Baltimore City’s air quality is dangerously poor, with drastic impacts on respiratory and cardiovascular health for our residents.  Emissions from transit are significant contributors to local air quality problems.  It’s estimated that 28% of nitrous oxides in the atmosphere come from on-road gasoline use – and unlike emissions from power plants, these emissions occur right at people’s head-level in close proximity to pedestrians, bikers, and drivers. A recent report by the Environmental Integrity Project, based on newlyavailable asthma hospitalization rates by zip code, found that the transportation sector is a significant contributor to asthma rates in the city: 

“We mapped several indicators of air pollution in Baltimore’s neighborhoods using a few different tools provided by the U.S. EPA. We found that four out of the five zip codes with the highest 2011 asthma hospitalization rates had smaller areas within their borders that were within the 95-100th percentile in the state for respiratory risk from air toxics. These zip codes were 21223, 21225, 21202, 21217, and 21201. We also found that, in the areas within the 95-100th percentile, roadway vehicle pollution contributed about 50 percent of the risk, which is more than twice the risk from any other category of pollution source.”

Another report by the American Public Transportation Association examined the emissions and greenhouse gases of different modes of transportation, and found, unsurprisingly, that public transit emits less air pollution than equivalent car use. 2 Per passenger-mile traveled, the study found that:

  • Public transit produces only 5% as much carbon monoxide as car use.  Carbon monoxide is a poisonous gas that hampers the body’s ability to transfer  oxygen  to  organs  and  tissues.
  • Public transit produces 8% as much Volatile Organic Compounds and less than 50% as much nitrogen oxides emissions as car use.  These chemicals, combined with sunlight and heat, produce ozone and smog. Ozone  can  irritate  people’s  respiratory  systems  and  eyes,  damage  their  lungs, and  exacerbate  many  respiratory  conditions
  • Public transit produces less than 50% as much nitrogen oxides emissions. 

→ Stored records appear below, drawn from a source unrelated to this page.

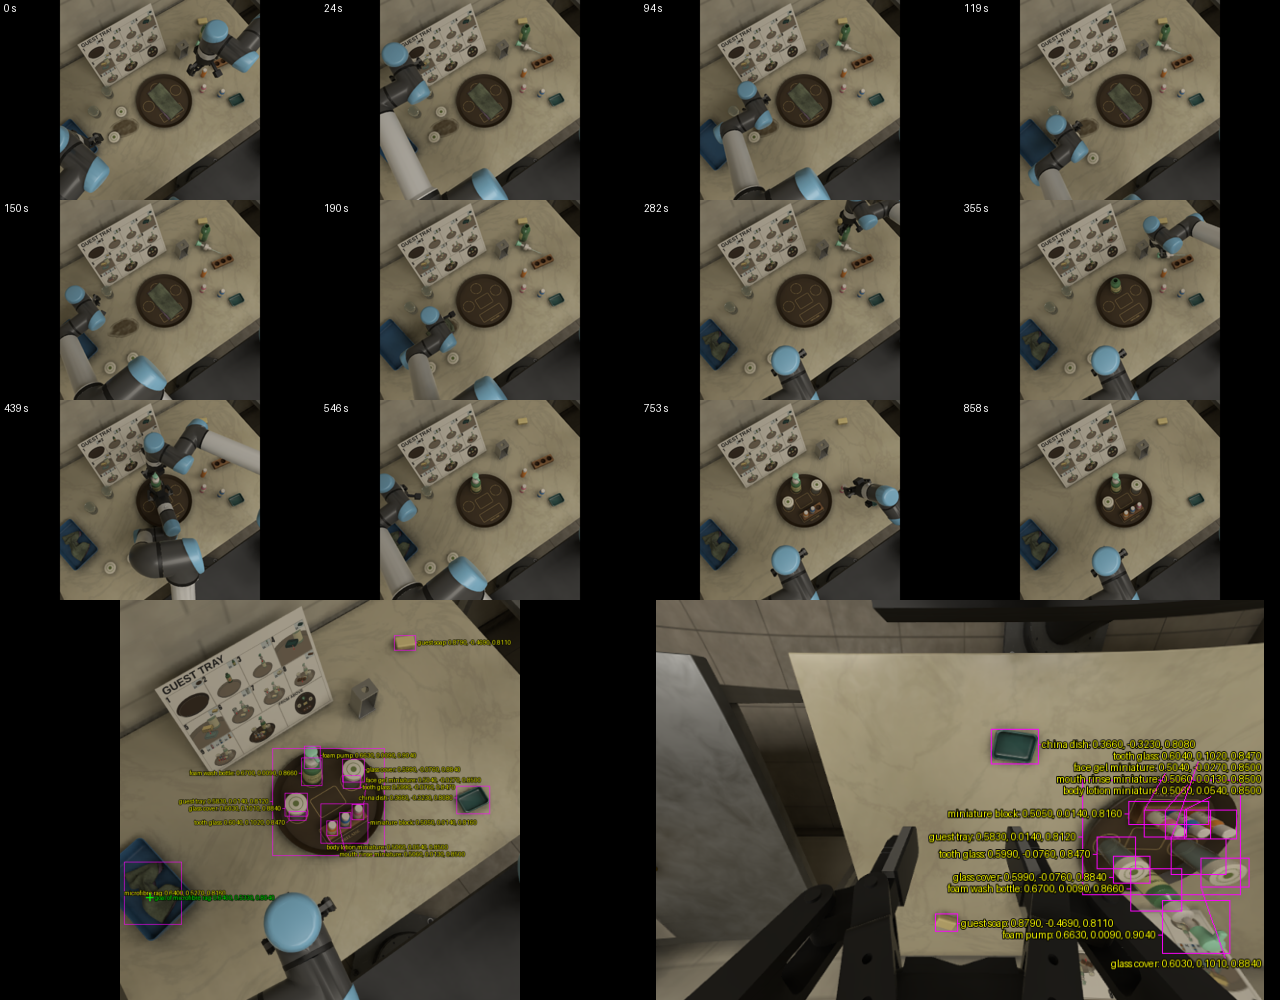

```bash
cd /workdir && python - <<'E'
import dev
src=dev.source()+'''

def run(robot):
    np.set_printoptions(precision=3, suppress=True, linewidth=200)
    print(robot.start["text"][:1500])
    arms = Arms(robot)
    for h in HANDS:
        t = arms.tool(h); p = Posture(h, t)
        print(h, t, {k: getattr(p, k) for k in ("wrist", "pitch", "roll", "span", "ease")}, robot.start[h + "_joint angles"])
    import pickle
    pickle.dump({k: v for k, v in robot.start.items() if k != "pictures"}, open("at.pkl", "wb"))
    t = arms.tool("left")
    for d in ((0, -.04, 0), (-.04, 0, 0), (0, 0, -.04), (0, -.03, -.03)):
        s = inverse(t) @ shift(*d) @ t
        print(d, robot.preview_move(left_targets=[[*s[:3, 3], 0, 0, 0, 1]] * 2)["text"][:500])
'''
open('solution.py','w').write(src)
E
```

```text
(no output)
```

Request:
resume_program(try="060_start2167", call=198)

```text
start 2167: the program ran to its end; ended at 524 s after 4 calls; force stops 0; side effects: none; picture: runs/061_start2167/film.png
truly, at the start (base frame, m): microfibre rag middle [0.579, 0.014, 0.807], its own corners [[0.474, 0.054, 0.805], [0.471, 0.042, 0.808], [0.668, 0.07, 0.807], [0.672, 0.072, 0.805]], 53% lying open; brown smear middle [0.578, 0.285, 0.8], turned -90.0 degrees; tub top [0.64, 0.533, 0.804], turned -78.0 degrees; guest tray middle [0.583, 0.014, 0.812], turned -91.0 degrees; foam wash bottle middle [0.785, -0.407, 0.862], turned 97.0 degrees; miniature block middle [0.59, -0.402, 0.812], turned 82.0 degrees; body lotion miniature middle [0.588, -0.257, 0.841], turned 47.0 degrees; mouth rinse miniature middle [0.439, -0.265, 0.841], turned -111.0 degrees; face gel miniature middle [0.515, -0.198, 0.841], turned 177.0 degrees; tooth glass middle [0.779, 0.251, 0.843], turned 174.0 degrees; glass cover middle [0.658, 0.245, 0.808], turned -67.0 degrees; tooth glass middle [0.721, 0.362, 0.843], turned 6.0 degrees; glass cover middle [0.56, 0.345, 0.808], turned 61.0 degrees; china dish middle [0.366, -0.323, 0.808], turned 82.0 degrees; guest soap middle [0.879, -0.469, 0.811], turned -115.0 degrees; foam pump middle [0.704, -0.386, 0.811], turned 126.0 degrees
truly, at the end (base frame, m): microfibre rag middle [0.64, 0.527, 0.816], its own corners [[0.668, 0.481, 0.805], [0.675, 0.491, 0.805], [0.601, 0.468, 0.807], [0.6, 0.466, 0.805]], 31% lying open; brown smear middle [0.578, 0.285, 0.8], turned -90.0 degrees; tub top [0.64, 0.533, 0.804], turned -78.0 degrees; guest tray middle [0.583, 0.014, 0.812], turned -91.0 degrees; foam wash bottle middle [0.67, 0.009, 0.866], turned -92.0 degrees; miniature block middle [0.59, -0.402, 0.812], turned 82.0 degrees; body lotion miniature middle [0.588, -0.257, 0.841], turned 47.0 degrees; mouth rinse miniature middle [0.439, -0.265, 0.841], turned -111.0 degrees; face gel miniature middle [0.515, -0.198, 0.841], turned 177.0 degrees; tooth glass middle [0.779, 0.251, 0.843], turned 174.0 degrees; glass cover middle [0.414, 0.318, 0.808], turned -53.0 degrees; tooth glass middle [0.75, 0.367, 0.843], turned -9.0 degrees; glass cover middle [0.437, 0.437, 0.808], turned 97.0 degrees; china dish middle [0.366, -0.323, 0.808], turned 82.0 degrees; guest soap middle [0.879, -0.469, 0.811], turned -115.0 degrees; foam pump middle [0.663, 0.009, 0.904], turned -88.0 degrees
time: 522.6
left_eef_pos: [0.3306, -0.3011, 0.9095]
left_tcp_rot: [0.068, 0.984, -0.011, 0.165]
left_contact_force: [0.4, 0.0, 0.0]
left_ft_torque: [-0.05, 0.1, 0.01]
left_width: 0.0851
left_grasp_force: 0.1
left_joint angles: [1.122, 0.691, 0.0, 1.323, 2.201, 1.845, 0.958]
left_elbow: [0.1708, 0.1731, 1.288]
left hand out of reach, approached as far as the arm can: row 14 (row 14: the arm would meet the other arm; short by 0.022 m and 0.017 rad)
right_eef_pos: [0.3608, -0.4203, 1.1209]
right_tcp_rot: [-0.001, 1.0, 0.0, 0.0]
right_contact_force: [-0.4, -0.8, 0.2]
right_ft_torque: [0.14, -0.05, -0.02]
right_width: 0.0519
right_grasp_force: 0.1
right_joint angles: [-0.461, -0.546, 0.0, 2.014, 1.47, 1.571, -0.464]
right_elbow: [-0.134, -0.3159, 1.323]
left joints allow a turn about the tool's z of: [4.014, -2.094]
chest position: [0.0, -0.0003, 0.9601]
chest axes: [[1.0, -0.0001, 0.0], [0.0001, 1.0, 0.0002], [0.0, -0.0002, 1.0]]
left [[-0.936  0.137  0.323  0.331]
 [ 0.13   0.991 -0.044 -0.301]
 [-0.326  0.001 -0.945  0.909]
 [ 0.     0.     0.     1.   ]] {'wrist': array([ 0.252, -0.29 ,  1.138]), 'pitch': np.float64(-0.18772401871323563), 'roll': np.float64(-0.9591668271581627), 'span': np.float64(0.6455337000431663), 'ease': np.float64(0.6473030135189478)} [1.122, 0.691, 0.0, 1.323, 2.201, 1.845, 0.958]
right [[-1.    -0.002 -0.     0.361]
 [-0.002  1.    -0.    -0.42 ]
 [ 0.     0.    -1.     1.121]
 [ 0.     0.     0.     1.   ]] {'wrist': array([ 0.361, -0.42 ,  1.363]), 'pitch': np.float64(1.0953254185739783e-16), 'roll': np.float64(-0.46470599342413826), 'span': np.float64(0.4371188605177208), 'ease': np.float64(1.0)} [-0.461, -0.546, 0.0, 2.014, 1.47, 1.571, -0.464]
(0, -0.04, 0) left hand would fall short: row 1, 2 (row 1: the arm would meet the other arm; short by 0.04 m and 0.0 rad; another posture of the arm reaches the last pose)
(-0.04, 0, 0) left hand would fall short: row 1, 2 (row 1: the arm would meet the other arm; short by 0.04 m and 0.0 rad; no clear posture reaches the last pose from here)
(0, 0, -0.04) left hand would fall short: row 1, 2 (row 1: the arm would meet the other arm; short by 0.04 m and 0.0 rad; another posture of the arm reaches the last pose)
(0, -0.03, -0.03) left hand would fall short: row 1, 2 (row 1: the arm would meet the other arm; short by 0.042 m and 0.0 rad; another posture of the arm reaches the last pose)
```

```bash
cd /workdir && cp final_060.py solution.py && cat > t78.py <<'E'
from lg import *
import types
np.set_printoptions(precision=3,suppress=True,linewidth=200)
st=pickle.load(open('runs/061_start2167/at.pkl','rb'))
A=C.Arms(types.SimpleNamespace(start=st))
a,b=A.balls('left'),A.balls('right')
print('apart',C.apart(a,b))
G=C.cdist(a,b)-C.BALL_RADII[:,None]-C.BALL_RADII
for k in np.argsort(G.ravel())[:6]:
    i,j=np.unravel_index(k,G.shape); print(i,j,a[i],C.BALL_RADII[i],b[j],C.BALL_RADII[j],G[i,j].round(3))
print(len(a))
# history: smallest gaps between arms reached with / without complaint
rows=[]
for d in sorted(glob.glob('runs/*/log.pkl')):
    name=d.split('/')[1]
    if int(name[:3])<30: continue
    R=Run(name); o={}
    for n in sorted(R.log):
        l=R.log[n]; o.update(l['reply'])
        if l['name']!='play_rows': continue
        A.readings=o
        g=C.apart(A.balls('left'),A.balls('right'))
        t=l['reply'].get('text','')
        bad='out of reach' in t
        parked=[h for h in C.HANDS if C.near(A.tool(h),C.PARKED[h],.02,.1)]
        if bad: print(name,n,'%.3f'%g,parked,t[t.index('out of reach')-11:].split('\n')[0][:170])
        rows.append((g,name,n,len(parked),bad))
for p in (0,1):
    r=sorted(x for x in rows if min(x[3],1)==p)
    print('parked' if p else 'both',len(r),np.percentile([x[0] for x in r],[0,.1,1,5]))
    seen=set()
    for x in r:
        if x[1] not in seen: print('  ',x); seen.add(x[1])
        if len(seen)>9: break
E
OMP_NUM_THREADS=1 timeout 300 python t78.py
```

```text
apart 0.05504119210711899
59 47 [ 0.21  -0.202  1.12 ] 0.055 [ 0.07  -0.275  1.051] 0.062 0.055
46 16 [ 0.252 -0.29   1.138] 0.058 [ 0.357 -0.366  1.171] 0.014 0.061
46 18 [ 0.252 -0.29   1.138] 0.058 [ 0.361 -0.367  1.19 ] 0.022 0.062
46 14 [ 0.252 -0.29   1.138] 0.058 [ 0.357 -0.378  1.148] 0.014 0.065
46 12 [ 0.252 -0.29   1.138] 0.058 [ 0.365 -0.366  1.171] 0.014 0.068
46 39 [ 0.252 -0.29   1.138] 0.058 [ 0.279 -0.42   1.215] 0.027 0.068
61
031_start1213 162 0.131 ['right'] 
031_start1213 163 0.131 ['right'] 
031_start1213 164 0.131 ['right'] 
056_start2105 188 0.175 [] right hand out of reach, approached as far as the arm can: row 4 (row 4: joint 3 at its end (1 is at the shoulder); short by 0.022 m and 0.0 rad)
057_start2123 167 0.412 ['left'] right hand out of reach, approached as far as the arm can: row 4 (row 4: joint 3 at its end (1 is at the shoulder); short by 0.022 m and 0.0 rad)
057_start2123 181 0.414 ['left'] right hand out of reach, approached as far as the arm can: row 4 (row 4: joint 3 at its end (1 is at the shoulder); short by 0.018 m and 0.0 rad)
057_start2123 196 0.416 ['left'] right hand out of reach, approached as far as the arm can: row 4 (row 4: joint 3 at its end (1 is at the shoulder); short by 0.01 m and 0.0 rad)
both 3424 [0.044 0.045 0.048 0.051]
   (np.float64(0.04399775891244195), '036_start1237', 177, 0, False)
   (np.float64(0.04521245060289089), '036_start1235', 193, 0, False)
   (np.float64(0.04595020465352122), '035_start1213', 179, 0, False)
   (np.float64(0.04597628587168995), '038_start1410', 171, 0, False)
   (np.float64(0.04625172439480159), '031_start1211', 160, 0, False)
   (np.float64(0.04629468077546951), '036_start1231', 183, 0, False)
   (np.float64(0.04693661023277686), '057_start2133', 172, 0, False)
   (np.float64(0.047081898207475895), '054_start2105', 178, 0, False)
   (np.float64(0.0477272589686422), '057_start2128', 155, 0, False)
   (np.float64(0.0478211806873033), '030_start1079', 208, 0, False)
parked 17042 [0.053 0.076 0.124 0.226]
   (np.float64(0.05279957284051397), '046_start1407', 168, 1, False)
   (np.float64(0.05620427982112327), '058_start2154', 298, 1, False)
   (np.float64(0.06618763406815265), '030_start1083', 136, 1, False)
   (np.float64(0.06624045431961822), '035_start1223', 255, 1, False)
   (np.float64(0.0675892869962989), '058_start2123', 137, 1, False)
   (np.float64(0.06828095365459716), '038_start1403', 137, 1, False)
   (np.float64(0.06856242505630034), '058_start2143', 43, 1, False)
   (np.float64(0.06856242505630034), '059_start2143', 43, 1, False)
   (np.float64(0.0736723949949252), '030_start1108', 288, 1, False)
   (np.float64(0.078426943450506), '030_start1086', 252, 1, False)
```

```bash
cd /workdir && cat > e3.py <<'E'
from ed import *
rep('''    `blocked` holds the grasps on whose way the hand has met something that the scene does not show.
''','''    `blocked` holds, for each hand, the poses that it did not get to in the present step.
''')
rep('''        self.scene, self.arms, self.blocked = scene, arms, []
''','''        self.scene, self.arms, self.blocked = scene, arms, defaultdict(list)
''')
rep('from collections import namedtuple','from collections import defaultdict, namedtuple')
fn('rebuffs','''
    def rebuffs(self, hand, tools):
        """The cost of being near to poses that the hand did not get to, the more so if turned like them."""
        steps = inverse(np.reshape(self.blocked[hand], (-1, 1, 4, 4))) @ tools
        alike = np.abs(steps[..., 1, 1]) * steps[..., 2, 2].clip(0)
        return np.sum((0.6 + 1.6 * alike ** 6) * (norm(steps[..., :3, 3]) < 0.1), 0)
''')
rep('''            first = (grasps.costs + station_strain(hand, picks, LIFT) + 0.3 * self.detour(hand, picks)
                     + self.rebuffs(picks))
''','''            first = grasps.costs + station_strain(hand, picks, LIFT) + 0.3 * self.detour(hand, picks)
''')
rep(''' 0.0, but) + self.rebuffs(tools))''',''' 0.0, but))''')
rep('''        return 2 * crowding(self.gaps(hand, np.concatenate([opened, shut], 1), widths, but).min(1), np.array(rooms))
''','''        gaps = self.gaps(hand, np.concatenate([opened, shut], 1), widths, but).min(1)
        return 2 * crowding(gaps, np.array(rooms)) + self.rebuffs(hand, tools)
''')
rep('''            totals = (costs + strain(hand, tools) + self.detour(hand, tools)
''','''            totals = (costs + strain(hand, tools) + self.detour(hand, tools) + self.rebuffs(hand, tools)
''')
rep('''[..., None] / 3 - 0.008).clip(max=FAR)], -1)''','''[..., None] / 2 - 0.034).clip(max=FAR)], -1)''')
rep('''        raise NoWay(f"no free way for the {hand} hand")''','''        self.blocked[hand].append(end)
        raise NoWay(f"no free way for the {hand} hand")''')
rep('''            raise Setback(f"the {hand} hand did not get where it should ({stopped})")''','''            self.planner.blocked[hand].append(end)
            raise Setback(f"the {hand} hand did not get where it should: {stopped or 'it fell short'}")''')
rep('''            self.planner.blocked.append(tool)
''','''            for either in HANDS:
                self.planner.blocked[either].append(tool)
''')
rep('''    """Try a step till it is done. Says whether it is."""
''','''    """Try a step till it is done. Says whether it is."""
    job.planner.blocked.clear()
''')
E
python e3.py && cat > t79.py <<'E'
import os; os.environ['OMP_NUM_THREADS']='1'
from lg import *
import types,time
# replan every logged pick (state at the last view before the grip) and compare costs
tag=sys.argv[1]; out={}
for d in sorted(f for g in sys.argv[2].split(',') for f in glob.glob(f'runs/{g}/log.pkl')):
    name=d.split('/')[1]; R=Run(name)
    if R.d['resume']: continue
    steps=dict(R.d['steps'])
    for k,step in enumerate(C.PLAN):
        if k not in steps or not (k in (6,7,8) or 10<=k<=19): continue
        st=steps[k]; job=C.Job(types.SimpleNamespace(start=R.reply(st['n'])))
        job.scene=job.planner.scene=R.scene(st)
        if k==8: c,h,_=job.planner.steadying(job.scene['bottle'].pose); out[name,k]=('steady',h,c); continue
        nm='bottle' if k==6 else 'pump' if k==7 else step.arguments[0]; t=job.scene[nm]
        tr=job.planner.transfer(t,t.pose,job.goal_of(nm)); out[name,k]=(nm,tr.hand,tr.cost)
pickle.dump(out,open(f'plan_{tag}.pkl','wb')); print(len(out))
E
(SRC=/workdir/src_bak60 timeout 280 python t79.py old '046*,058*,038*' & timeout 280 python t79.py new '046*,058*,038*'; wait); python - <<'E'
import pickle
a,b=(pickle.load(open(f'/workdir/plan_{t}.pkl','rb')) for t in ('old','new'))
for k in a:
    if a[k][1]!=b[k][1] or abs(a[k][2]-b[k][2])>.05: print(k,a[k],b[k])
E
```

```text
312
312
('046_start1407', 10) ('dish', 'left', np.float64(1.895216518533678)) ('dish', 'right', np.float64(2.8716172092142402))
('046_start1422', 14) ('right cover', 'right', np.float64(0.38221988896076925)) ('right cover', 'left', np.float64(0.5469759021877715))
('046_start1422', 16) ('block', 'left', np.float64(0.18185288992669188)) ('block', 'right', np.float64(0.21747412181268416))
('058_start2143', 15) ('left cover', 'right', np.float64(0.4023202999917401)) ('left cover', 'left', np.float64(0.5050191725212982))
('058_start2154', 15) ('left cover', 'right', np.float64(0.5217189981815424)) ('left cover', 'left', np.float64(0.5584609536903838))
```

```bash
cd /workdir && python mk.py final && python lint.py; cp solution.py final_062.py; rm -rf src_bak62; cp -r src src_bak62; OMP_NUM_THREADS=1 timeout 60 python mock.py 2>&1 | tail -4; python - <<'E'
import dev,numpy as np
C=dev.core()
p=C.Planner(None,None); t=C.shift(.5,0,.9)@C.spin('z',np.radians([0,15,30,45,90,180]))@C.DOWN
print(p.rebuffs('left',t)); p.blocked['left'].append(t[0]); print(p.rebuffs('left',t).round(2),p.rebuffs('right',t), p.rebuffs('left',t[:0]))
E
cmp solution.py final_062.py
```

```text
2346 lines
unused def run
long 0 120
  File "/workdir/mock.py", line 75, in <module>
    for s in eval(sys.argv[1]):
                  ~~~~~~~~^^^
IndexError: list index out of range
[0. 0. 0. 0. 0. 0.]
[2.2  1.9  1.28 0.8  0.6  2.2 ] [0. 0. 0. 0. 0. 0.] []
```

Making it more possible for Baltimoreans to live their daily lives without the use of a private vehicle, as this bill does, will reduce toxic air pollution and improve public health for people all across Baltimore.

Complete Streets will reduce Baltimore’s greenhouse gas emissions.

In addition to local air quality impacts, the transportation section contributes significantly to greenhouse gas emissions that are driving climate change. According to a 2016 report from the Maryland Department of the Environment, 36% of the total greenhouse gases produced in Maryland come from the transportation sector. For every passenger-mile traveled, public transportation produces less than half as much carbon dioxide, a potent greenhouse gas, as private car use. Maryland has a goal to reduce greenhouse gases by 40% by 2030, and a key component of the plan is mass transit expansion. Implementation of Complete Streets policies in Baltimore City will help the entire state get there. 

For all of these reasons and the many more expressed by Baltimore City residents who want to be able to walk, bike, and use public transit to safely travel around the city, Clean Water Action urges you to vote favorably on Bill 17-0102. Thank you.